Los ataques rusos a las infraestructuras energéticas en Ucrania han dejado a millones de personas sin servicios básicos durante un invierno extremo, con temperaturas que alcanzan los -20 °C. La ONU ha denunciado estos bombardeos, recordando que atacar instalaciones esenciales es ilegal según el derecho internacional. Las ciudades más afectadas, como Dnipro, Járkiv y Kyiv, enfrentan cortes de calefacción y agua, poniendo en riesgo a niños y ancianos. UNICEF ha comenzado a distribuir generadores para mantener los sistemas de calefacción y agua operativos en las áreas más vulnerables. La situación humanitaria se agrava con el frío extremo, aumentando el riesgo de enfermedades respiratorias y estrés en la población.

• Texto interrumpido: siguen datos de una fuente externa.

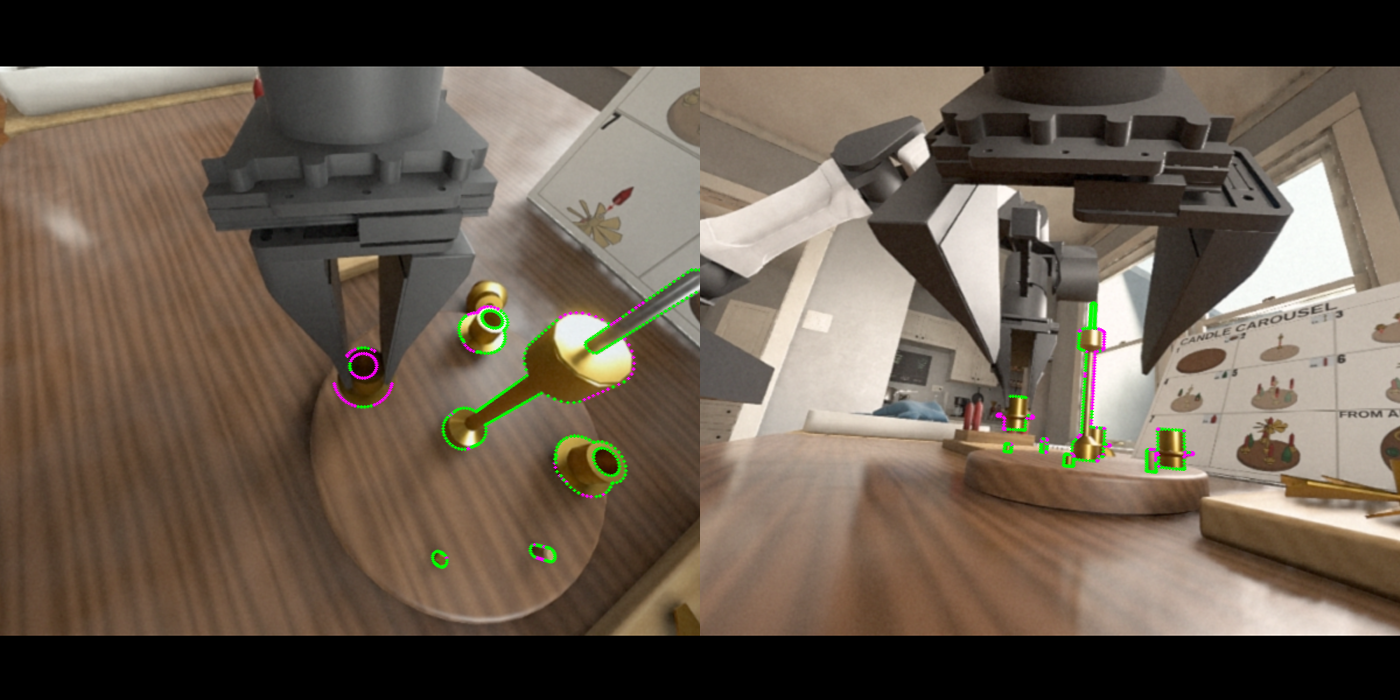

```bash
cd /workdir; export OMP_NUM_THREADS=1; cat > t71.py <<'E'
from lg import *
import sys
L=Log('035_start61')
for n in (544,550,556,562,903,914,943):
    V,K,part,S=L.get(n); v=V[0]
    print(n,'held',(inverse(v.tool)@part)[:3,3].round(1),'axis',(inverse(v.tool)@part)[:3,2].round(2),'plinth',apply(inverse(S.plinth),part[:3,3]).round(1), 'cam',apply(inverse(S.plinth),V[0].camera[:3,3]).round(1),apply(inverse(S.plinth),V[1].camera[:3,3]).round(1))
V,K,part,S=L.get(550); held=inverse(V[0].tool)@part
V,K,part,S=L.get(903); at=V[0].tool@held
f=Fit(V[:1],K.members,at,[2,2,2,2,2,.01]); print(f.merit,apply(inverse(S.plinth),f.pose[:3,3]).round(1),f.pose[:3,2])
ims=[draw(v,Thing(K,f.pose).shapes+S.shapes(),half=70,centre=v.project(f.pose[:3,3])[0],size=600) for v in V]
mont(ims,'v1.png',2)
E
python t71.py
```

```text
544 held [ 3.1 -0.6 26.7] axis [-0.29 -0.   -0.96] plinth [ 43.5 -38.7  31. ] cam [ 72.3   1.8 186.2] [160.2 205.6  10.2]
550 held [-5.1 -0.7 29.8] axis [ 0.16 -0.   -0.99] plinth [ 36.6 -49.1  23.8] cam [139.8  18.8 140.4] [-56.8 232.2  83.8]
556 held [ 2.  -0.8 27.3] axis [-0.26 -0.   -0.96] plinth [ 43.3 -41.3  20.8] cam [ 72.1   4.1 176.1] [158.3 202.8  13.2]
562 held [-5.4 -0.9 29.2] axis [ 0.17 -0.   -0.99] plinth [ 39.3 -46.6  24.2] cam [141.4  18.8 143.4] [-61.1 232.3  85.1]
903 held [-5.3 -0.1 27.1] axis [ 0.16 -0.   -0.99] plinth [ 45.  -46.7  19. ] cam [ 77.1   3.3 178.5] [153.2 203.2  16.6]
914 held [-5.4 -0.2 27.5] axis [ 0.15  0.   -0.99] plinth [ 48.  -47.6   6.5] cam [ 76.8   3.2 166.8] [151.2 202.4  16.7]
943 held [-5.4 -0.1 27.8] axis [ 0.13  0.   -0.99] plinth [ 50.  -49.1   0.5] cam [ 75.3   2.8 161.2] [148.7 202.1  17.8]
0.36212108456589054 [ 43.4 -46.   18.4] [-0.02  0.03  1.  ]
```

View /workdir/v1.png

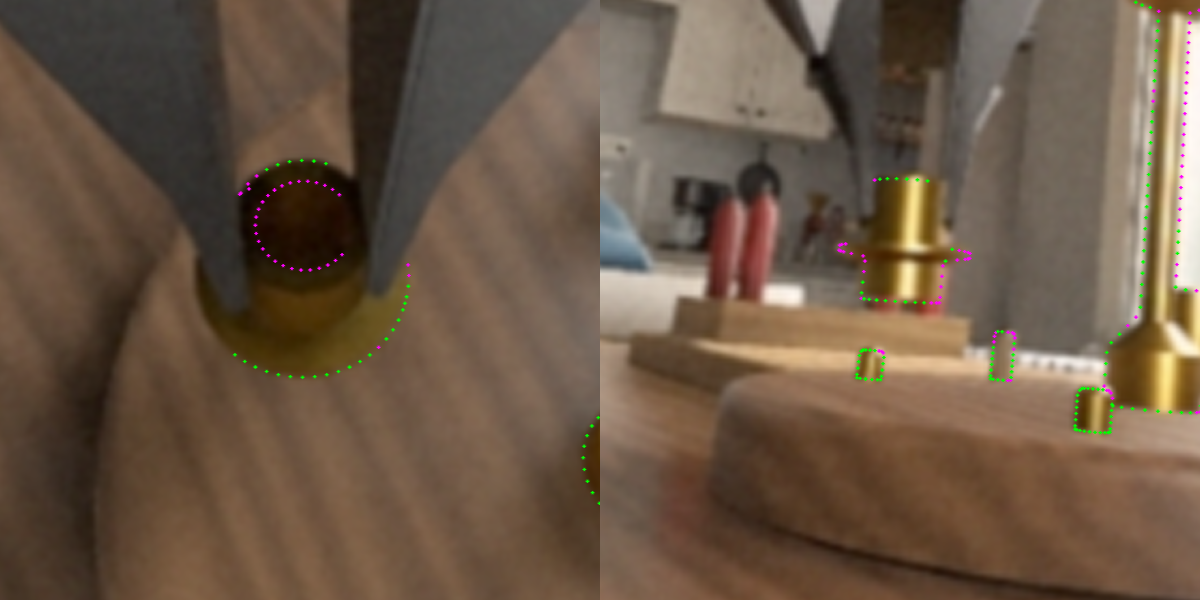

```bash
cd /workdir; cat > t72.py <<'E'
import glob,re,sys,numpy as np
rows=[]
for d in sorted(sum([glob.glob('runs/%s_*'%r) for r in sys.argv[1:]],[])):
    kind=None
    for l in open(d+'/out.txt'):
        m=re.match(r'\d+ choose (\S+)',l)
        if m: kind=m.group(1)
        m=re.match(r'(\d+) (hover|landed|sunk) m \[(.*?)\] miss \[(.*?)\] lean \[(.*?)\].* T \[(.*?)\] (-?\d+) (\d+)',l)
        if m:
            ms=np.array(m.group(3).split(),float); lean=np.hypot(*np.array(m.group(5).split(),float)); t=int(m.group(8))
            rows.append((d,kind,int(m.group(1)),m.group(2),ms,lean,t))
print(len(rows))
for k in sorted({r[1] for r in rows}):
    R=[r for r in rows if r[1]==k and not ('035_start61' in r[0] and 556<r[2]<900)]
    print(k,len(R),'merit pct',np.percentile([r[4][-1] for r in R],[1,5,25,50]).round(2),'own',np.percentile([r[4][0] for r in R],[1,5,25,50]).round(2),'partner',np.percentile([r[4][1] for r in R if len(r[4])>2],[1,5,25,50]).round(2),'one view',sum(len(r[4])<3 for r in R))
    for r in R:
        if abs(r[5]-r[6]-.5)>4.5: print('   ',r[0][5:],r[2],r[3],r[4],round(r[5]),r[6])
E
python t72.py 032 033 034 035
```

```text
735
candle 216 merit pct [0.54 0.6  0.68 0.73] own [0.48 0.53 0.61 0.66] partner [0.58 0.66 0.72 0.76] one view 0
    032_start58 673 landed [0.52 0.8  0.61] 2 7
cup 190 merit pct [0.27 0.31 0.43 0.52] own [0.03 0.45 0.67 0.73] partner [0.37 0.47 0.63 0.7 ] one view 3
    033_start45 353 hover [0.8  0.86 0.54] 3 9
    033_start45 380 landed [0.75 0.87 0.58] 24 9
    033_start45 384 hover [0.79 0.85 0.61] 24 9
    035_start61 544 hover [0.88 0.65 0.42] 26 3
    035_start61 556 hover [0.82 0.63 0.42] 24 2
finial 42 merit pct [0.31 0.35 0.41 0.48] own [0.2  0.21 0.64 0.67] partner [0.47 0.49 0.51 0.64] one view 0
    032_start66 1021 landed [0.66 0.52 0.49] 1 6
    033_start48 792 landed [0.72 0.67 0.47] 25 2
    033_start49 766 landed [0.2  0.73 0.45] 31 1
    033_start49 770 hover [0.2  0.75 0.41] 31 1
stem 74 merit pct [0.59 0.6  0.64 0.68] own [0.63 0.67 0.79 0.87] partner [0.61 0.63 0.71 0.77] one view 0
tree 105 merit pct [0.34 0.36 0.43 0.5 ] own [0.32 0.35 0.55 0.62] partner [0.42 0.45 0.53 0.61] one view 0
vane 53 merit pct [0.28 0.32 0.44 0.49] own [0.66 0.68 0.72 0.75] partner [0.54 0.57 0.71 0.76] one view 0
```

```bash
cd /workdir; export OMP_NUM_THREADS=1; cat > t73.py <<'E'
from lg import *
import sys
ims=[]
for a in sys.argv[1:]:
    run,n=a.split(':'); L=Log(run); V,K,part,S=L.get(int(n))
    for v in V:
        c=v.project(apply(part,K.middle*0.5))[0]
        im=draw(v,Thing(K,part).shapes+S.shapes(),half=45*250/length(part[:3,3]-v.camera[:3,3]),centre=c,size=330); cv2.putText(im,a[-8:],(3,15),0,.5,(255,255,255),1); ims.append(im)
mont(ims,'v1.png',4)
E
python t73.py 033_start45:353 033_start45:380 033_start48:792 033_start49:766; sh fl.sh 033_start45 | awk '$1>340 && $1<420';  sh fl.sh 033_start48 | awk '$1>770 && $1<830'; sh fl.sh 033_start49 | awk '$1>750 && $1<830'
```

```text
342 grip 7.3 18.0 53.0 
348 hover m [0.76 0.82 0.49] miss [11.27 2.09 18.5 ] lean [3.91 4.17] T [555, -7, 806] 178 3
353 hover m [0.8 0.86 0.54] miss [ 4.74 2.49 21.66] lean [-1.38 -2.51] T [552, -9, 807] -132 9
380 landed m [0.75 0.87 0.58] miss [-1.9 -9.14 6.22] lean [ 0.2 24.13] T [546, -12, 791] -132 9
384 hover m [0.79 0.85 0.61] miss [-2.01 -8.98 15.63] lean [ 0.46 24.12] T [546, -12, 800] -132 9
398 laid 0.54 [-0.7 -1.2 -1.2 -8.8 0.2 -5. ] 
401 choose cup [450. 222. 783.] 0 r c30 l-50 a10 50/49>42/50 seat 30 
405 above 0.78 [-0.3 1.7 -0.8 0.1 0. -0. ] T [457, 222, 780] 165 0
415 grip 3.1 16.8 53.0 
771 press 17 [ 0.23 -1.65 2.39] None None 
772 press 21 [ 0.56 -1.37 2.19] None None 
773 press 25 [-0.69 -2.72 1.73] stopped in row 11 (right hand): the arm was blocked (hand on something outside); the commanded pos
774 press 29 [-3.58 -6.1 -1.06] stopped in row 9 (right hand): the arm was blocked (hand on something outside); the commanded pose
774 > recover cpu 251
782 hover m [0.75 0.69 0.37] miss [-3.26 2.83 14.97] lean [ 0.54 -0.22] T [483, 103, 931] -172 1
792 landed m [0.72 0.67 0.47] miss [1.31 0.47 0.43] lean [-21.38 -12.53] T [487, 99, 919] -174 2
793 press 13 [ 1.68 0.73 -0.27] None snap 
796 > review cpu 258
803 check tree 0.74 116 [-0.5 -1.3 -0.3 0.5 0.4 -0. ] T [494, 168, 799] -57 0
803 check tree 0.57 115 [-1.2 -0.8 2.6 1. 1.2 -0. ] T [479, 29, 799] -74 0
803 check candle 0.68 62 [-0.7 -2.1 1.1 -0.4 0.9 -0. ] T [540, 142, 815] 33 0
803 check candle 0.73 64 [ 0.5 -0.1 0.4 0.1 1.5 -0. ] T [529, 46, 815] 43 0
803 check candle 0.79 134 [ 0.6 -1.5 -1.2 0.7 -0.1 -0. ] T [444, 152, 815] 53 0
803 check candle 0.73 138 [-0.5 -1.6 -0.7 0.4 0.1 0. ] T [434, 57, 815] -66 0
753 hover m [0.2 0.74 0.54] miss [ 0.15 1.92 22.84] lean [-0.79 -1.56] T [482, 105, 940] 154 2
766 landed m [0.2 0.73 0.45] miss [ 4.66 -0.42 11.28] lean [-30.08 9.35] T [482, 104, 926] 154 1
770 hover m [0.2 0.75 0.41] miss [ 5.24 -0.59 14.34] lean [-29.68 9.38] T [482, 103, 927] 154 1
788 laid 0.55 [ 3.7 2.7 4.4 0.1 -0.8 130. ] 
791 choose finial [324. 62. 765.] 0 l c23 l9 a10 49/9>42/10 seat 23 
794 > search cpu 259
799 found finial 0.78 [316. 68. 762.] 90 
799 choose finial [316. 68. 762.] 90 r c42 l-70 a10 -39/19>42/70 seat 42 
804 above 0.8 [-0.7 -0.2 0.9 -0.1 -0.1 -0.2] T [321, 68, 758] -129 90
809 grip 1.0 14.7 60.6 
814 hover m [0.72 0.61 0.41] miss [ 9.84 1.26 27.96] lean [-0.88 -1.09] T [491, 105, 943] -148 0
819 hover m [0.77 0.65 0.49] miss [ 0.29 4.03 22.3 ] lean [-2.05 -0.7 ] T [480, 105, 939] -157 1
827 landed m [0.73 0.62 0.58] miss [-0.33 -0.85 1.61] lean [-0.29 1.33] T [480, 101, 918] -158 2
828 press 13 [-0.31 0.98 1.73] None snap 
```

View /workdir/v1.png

Los recientes bombardeos rusos han dejado a millones de ucranianos enfrentando un invierno gélido sin acceso a servicios básicos. La situación se agrava con temperaturas que alcanzan hasta –20?°C, lo que ha provocado la destrucción de infraestructuras energéticas esenciales. Esta crisis afecta especialmente a niños, ancianos y personas vulnerables, quienes sufren las consecuencias de cortes diarios en calefacción y agua.
Ciudades como Dnipro, Járkiv y Kyiv son algunas de las más impactadas por los ataques aéreos. El frío extremo no solo ha causado la falta de servicios básicos, sino que también ha provocado roturas de tuberías y grietas en edificios, dejando muchos hogares en condiciones precarias e inseguras.
Matthias Schmale, coordinador residente de la ONU en Ucrania, condenó los continuos bombardeos y enfatizó la importancia de proteger a la población. “Es vital garantizar el acceso a servicios básicos como calefacción y agua, sobre todo en este invierno extremo”, afirmó Schmale tras el último ataque con drones y misiles.
La prolongada exposición al frío incrementa el riesgo de hipotermia y agrava enfermedades respiratorias. Munir Mammadzade, representante de UNICEF en Ucrania, destacó que “los niños y sus familias viven en un estado constante de supervivencia”. Las bajas temperaturas y la oscuridad también intensifican el miedo y el estrés entre los más pequeños.
Muchos padres luchan por mantener abrigados a sus hijos mientras intentan preparar comida caliente y acceder a agua potable. La situación es crítica; los servicios esenciales para niños y familias están saturados debido al conflicto.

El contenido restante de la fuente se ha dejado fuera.